The measure signed by Biden on Saturday extended the debt limit until January 1, 2025, giving the Treasury time to replenish its cash reserves to more normal levels. Early last month, the agency projected a $550 billion cash balance at the end of June. A growing fiscal deficit puts pressure on the Treasury to increase borrowing.
Debt auctions are on the rise. The replenishment process, which could involve well over $1 trillion in new securities, could have unintended consequences, such as draining liquidity from the banking sector, raising short-term funding rates, and tightening the screws on an economy that many economists believe is headed for a recession.
According to Bank of America Corp., the Joe Biden’s debt-bill signing issuance tsunami might have the same economic impact as a quarter-point interest-rate hike by the Fed.
Auction announcements will provide investors with insight into how rapidly the Treasury will ramp up supply. The Treasury Department announced on Thursday that it would increase the size of its three-month and six-month bill offers by $2 billion each in the coming week.
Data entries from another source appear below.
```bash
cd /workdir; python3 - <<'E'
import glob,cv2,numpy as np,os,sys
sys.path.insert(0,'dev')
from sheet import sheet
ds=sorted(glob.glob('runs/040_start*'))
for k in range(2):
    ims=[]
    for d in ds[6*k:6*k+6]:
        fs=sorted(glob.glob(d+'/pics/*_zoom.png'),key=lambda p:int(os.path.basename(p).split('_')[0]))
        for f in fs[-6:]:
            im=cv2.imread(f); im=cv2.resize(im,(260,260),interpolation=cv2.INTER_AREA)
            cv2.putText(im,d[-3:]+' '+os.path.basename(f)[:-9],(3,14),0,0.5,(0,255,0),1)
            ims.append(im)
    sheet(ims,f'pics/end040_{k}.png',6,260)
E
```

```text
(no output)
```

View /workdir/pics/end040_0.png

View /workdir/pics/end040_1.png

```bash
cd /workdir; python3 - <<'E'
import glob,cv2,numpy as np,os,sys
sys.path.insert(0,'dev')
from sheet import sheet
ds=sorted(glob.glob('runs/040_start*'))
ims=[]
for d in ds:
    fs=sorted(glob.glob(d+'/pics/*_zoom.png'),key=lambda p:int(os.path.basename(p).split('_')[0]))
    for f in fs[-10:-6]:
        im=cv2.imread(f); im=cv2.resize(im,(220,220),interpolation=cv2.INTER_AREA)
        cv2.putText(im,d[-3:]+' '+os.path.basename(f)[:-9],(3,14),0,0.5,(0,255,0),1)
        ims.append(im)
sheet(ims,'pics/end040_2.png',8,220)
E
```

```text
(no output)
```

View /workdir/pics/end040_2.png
It has also begun to increase its issuance of four-month debt, its newest bill benchmark.
Meanwhile, four- and eight-week auctions have opportunity to expand after being limited to $35 billion each weekly issuance cycle.
Joe Biden’s debt-bill signing takes extraordinary measures
Meanwhile, the removal of the debt ceiling will force officials to reverse the emergency accounting manoeuvres they employed to provide more cash after the Treasury reached the limit.
The unwinding manoeuvres, however, Joe Biden’s debt-bill signing will have no effect on public borrowing because the process entails issuing nonmarketable securities to some internal funds, such as the Thrift Savings Plan Government Securities Investment Fund for federal employees.
The Joe Biden’s debt-bill signing had paused the issuing of those securities for several months while continuing to collect the cash flowing into such funds.